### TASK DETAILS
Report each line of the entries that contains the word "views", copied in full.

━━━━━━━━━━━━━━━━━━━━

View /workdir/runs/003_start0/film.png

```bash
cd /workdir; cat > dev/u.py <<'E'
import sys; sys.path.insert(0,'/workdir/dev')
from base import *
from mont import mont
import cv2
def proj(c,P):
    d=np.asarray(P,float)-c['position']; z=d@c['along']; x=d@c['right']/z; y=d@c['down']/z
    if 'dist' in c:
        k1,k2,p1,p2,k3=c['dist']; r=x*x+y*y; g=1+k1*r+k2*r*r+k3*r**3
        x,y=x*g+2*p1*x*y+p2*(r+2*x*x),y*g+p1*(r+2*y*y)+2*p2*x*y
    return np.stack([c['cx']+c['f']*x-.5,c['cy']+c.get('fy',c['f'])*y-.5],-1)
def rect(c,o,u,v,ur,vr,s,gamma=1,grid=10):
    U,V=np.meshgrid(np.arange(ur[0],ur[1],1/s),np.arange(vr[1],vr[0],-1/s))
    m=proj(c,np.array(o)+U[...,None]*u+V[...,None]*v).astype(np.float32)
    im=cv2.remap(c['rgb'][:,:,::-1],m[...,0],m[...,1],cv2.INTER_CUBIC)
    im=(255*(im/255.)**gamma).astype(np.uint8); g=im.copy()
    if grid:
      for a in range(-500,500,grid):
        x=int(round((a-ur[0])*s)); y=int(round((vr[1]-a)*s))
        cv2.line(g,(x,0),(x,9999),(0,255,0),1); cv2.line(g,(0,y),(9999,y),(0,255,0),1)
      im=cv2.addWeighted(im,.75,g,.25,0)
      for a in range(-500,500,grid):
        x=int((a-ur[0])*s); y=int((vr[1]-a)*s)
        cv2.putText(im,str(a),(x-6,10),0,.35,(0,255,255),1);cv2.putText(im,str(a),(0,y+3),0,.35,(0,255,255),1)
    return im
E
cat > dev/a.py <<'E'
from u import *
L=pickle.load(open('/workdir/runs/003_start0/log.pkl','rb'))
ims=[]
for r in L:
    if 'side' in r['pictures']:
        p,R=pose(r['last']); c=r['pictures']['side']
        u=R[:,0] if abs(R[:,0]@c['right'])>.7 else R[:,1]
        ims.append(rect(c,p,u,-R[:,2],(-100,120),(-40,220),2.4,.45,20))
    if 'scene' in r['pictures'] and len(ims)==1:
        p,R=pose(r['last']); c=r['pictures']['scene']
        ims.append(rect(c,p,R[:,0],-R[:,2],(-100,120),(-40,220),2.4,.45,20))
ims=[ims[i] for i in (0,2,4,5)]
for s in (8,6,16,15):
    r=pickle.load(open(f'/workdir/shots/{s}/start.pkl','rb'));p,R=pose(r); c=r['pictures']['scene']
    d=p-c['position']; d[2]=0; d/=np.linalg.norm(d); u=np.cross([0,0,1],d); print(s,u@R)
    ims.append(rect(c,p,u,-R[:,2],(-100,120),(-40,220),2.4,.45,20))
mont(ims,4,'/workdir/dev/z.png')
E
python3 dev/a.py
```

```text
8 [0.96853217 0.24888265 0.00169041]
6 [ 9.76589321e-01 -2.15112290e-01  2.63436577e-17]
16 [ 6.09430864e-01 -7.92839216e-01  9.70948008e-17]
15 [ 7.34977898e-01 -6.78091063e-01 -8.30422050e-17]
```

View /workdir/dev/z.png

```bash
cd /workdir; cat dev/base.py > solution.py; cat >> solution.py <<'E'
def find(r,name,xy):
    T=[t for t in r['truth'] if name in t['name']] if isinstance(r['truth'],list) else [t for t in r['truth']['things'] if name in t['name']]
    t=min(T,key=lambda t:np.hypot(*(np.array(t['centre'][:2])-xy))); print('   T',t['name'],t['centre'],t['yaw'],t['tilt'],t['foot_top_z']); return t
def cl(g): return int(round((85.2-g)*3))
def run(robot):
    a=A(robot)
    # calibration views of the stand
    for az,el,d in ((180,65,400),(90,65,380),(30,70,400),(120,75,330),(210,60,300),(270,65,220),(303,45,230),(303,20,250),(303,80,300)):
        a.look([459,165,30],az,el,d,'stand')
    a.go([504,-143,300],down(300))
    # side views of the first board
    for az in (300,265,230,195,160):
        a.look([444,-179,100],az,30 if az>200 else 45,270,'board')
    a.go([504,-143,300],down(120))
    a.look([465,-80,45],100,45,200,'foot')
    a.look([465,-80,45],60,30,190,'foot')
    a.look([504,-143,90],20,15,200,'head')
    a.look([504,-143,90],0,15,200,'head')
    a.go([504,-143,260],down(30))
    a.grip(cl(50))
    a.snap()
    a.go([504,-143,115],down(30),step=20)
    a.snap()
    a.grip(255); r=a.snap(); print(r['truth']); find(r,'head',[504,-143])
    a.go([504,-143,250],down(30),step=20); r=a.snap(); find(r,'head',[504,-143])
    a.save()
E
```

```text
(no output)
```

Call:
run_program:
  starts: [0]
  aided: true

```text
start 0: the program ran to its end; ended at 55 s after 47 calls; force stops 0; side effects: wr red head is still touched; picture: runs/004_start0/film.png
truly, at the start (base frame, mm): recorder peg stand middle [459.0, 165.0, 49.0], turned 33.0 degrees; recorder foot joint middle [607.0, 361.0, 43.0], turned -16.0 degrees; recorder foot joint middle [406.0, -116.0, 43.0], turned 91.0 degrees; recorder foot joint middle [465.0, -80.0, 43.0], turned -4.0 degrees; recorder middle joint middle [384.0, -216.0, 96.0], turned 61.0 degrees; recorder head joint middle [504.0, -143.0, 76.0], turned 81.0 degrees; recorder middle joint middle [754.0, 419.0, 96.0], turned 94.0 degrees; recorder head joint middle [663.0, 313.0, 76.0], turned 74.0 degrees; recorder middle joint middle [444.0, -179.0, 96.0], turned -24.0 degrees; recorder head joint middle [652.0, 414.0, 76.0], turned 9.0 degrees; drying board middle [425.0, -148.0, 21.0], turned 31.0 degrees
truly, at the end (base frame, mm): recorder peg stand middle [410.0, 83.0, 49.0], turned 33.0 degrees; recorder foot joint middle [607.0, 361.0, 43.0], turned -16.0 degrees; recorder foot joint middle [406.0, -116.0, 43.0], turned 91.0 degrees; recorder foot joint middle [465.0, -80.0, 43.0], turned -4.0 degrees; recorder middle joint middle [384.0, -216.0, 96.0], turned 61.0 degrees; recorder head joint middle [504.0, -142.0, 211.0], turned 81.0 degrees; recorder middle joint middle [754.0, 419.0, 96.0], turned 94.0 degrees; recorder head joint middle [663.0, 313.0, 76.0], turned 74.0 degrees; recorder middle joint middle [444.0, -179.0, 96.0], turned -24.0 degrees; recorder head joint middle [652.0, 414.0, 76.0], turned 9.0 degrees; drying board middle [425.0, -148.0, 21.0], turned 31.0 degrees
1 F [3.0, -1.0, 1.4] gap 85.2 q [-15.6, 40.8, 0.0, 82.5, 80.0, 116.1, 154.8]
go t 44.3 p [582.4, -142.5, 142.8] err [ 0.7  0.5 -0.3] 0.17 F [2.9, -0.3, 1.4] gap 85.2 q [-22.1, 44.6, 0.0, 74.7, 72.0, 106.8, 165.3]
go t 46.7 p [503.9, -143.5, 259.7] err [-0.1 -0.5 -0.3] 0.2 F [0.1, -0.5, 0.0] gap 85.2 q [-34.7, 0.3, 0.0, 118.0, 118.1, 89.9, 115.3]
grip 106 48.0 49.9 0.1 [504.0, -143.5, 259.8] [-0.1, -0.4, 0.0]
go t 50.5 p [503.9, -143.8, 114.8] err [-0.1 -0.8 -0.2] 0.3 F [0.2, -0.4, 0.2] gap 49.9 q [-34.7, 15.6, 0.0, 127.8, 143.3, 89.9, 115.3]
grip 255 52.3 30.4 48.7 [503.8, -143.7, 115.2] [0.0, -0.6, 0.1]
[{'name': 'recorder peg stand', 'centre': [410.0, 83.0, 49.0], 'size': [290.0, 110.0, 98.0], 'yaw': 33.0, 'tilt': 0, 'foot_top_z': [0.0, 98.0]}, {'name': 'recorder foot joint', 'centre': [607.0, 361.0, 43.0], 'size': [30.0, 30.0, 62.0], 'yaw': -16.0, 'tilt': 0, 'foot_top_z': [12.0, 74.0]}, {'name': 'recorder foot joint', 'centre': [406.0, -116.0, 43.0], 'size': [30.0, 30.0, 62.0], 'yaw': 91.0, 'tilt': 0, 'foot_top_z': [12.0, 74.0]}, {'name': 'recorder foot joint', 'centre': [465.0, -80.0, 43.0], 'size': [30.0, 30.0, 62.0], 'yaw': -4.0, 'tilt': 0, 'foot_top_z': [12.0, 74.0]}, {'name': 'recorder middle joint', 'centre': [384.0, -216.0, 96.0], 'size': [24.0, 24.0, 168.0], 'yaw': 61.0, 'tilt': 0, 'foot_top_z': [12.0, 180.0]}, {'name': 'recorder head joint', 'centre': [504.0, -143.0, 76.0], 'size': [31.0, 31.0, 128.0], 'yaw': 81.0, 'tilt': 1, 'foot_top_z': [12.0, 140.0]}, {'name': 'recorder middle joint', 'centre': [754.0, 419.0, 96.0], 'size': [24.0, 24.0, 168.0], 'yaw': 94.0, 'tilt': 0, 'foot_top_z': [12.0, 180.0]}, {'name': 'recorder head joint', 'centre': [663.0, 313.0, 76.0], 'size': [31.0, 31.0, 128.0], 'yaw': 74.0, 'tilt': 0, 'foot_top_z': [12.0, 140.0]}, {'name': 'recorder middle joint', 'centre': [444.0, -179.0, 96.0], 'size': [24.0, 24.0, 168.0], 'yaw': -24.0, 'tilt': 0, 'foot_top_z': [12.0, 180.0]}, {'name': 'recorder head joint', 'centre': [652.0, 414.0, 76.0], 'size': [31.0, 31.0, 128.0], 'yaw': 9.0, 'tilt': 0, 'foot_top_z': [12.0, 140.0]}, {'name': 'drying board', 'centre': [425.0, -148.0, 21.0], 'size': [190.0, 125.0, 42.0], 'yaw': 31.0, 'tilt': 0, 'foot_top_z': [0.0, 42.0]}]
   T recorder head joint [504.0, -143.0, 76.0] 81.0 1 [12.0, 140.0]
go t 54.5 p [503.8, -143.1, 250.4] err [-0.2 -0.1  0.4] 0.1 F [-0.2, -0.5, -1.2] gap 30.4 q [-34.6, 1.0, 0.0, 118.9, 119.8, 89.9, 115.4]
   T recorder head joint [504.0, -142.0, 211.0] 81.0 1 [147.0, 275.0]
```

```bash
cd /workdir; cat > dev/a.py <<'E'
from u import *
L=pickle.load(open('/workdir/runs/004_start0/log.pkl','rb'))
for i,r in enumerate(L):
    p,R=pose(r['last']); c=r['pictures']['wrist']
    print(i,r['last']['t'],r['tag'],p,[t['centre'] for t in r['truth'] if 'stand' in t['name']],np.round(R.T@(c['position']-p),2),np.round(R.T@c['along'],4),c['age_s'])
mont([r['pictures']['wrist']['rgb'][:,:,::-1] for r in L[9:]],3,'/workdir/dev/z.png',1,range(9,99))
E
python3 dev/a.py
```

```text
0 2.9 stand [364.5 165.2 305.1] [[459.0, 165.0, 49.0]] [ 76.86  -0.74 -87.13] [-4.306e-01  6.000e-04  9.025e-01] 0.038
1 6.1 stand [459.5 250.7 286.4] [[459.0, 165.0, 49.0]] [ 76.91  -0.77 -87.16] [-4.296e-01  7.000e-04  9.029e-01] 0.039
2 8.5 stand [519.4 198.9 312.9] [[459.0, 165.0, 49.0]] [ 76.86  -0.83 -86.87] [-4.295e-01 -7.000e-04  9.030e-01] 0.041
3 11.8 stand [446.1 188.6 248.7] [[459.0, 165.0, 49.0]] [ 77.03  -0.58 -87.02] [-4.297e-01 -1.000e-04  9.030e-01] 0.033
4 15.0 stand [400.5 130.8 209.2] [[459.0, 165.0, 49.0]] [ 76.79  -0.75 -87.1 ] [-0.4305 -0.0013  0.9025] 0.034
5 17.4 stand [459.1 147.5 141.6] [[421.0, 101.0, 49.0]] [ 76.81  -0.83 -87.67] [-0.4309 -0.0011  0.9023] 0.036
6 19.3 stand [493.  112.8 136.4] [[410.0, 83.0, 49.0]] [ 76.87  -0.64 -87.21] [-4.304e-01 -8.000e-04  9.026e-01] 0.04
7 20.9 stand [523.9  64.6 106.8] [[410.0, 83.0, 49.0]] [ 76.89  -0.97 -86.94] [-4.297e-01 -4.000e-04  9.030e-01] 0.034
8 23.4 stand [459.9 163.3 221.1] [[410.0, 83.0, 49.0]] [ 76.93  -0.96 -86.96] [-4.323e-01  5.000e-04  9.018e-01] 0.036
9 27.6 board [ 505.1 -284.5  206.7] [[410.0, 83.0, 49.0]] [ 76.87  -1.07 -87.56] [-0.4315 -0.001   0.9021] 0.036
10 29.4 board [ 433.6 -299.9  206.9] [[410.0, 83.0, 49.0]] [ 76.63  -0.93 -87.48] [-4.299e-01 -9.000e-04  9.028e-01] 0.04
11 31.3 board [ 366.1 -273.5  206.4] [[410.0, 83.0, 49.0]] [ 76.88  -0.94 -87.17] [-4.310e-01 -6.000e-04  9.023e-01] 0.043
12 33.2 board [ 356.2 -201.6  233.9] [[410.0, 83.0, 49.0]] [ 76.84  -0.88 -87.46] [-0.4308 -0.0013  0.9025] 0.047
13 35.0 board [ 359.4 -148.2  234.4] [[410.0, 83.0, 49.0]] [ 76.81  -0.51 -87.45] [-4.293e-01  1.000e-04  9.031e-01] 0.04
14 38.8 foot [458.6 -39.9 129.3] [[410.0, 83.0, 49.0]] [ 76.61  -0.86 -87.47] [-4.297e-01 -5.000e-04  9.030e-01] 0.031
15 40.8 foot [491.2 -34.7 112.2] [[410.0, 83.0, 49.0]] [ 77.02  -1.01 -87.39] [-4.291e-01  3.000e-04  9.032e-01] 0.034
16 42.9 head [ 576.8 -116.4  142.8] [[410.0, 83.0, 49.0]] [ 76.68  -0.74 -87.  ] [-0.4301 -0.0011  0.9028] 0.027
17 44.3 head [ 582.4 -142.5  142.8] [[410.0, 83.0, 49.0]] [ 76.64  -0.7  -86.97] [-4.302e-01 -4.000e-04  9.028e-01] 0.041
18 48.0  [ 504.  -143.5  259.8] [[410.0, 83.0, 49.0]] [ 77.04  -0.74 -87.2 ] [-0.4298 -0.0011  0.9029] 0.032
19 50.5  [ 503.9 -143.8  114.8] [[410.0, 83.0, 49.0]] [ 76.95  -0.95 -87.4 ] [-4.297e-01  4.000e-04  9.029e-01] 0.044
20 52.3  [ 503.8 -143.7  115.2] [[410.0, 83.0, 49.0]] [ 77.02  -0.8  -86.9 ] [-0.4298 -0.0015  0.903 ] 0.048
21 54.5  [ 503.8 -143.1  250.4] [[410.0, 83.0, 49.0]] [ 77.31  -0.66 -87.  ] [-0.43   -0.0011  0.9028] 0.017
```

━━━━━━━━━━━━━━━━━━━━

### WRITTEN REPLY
    # calibration views of the stand
    # side views of the first board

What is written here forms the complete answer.